To secure data in transit against these threats, the primary solutions are authentication tokens and security certificates that validate who sent the data, and virtual private networks (VPNs) that keep communications entirely secret. These techniques are usually applied in combination with data encryption. 

Authentication can be thought of as a secret handshake that confirms the messenger is who they claim to be. It ensures that the data coming into a data repository is from the person or entity that’s identified as the sender. 

As for VPNs, these are like secret paths that create a secure channel through which information can be sent, enabling data in transit to be funneled from where it was created to a data warehouse without anyone else knowing. It’s the stealthiest trick in the book. 

Using Analytics to Identify Threats

Thanks to advances in artificial intelligence and machine learning, there has been a lot of focus on real-time threat analysis in recent years, which provides data analytics teams with a more proactive way to identify threats to data in transit. By leveraging ML and AI tools, teams can keep tabs on their little messengers as they make their way across the network and ensure they are kept safe from harm. 

One key strategy involves behavioral analysis, where AI algorithms analyze network traffic to establish a baseline of normal behavior. This makes it easier for teams to detect any deviations from the norm, which might indicate that their messengers are under attack. 

AI and ML algorithms can also enable proactive threat detection that involves scanning networks and endpoints for any threats lying in wait. Such tools work by analyzing data in transit as it travels across the network, looking for signs of suspicious activity that might indicate unauthorized access has been gained. 

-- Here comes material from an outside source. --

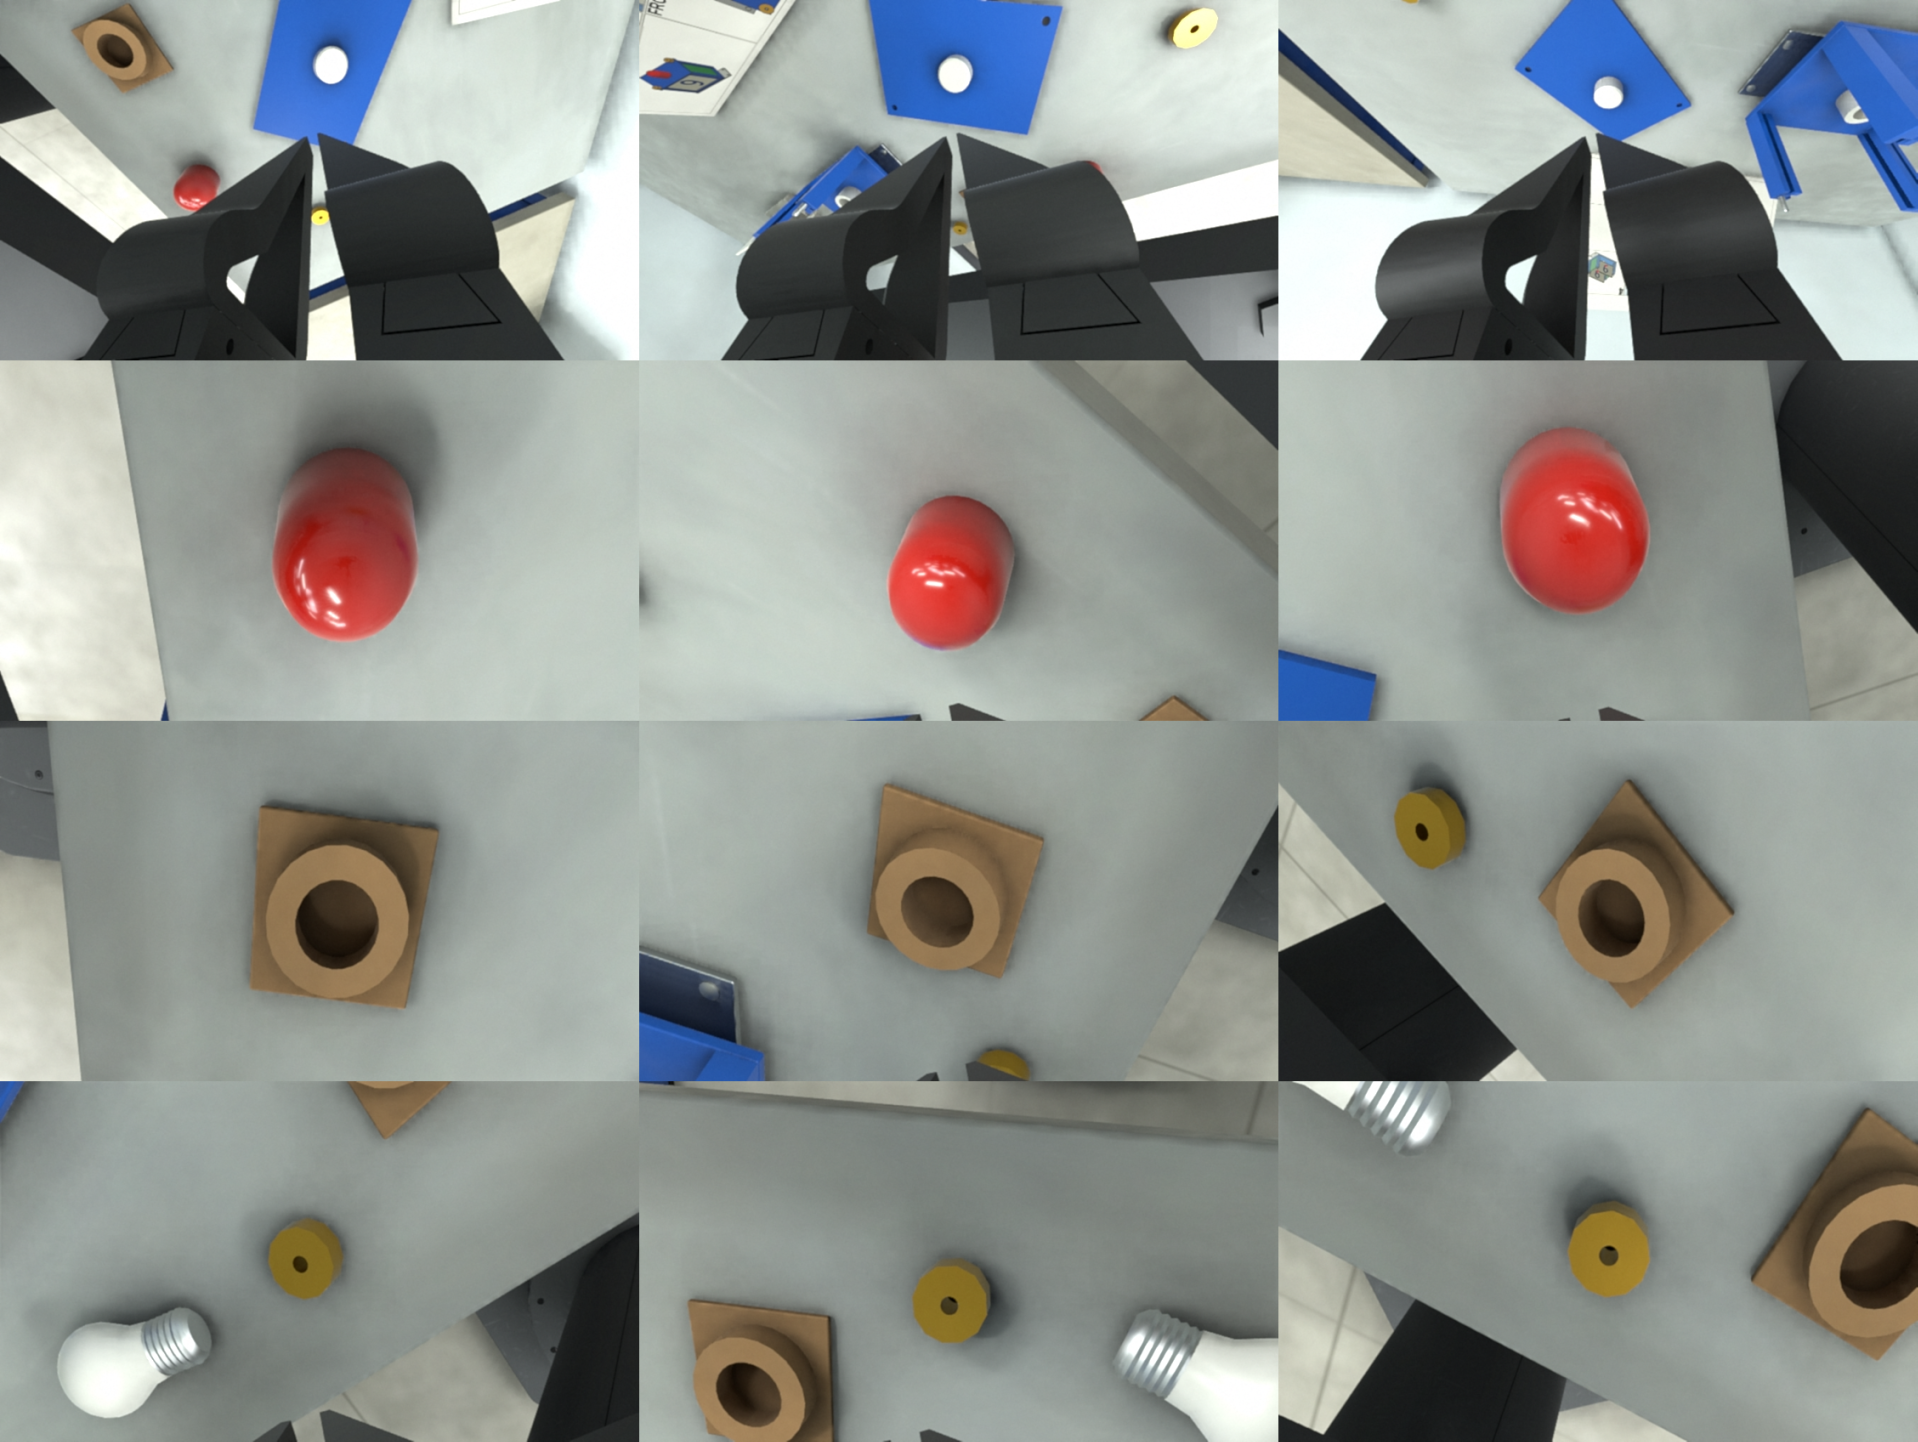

This continuous monitoring of data in transit has emerged to become one of the chief security strategies of modern organizations today, enabling them to respond to threats the moment they occur. By doing this, they can make sure that the data that ends up being analyzed hasn’t been compromised. 

Layering Up

By applying the above techniques to data in transit, data teams and security professionals can build strong safeguards against the major threats it faces as it makes its way to data repositories. But it’s important to remember that security is an ongoing battle, with bad actors always on the lookout for new tricks and techniques they can use to overcome even the most elaborate defenses. 

To ensure the integrity of data in transit, the best strategy is to layer up with a more sophisticated security strategy. For the most sensitive data, that means using strong encryption to scramble it, a demand for authentication, and a stealthy route across the network that avoids the gaze of hackers. On top of that, teams should consider implementing tools to monitor data in transit in real time as a further guarantee. After all, the vast majority of modern networks rarely catch a break, as many organizations have an insatiable need for fresh data that’s analyzed around the clock.